Chief US equity stategist at Morgan Stanley (NYSE:MS) Michael Wilson is sticking to his bearish outlook on the major US stock indexes, saying that “Over the past two months, the U.S. equity market has moved decidedly more defensive and value is showing more persistent performance versus growth…weak breadth and underperformance in former tech leaders are worrying signs, according to him.“The message? The market seems to be (rightly in our view) worried about growth slowing later this year and next. The causes of the slowdown are obvious — tough comparisons, Fed tightening, cost pressures mounting, and the risk of trade tensions turning more consequential.”

Bear markets only start from bull market highs after all.

Related tickers: (NYSERCA:SPY) (NYSEARCA:QQQ) (NYSEARCA:DIA)

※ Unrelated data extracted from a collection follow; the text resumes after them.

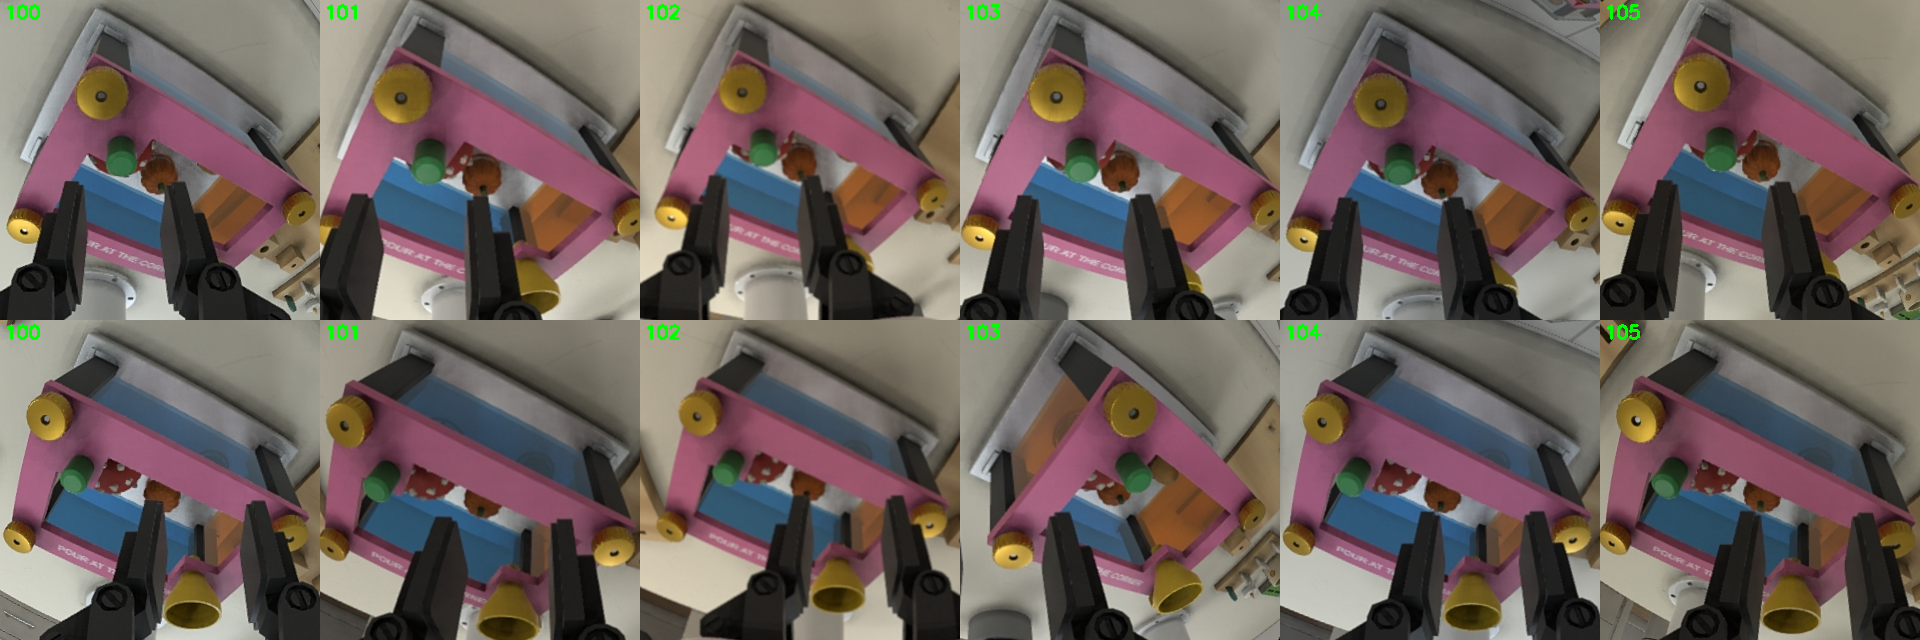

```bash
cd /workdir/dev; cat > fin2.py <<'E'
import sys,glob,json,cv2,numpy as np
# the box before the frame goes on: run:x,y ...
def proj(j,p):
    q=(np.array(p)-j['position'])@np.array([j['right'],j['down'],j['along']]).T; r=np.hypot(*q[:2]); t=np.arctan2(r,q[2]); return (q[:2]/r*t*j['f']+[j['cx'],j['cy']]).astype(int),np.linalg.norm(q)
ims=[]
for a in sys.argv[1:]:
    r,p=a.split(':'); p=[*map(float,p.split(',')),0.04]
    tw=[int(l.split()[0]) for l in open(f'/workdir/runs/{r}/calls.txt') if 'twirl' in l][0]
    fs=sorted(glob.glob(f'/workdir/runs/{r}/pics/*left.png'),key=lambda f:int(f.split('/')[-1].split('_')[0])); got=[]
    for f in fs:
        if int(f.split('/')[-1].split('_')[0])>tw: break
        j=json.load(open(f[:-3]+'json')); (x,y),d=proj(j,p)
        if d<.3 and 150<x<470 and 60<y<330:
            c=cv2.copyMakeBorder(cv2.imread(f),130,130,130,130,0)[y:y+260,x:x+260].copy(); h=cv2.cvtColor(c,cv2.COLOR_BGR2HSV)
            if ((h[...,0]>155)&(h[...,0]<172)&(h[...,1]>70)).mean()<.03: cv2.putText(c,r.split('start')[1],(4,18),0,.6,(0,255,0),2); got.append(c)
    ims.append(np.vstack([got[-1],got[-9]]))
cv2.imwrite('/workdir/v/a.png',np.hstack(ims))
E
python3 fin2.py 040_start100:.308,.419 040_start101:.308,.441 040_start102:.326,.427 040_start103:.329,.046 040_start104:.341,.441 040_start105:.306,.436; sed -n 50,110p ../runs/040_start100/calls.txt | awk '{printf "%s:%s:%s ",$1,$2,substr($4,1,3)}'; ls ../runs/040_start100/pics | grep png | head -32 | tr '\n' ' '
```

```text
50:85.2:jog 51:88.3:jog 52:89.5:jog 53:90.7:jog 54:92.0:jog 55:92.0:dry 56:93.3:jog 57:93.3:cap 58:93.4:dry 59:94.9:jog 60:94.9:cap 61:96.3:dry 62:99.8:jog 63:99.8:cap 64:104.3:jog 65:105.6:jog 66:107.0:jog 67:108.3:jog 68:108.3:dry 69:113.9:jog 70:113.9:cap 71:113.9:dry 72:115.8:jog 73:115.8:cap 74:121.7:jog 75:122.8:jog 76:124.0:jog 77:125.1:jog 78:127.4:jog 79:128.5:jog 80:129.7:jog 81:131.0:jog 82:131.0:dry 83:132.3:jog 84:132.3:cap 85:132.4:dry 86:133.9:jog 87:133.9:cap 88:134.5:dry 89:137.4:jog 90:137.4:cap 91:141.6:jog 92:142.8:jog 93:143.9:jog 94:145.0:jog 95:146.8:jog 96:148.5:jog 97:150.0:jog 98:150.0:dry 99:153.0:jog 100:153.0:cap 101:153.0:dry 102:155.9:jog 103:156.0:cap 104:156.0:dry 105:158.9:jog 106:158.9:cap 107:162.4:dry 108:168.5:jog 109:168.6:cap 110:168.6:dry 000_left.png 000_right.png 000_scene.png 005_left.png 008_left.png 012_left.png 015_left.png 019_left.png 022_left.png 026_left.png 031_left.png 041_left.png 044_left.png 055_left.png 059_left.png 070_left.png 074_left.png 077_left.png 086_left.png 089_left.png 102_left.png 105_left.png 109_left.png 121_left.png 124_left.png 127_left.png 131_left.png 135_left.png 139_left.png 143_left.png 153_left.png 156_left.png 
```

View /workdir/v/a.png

Iran Sanctions Already Successful in Further Radicalizing The Country

US sanctions against Iran are already doing their job of further radicalizing the Islamic republic’s political leadership. Iran’s parliament voted yesterday to reject President Rouhani’s explanations for hyperinflation and economic hardship in the country. This is widely seen to strengthen Iran’s hardline nationalist faction that will likely lash out against the US even further in frustration and bitterness. Iran’s currency the Rial has lost half its value versus the US dollar since 2013. Full sanctions against Iran’s oil exports will be taking effect after the midterm elections in the US, so the situation in Iran is likely to get much worse before it gets better. Who will lead the country when things get really bad? Perhaps it’s best not to think about.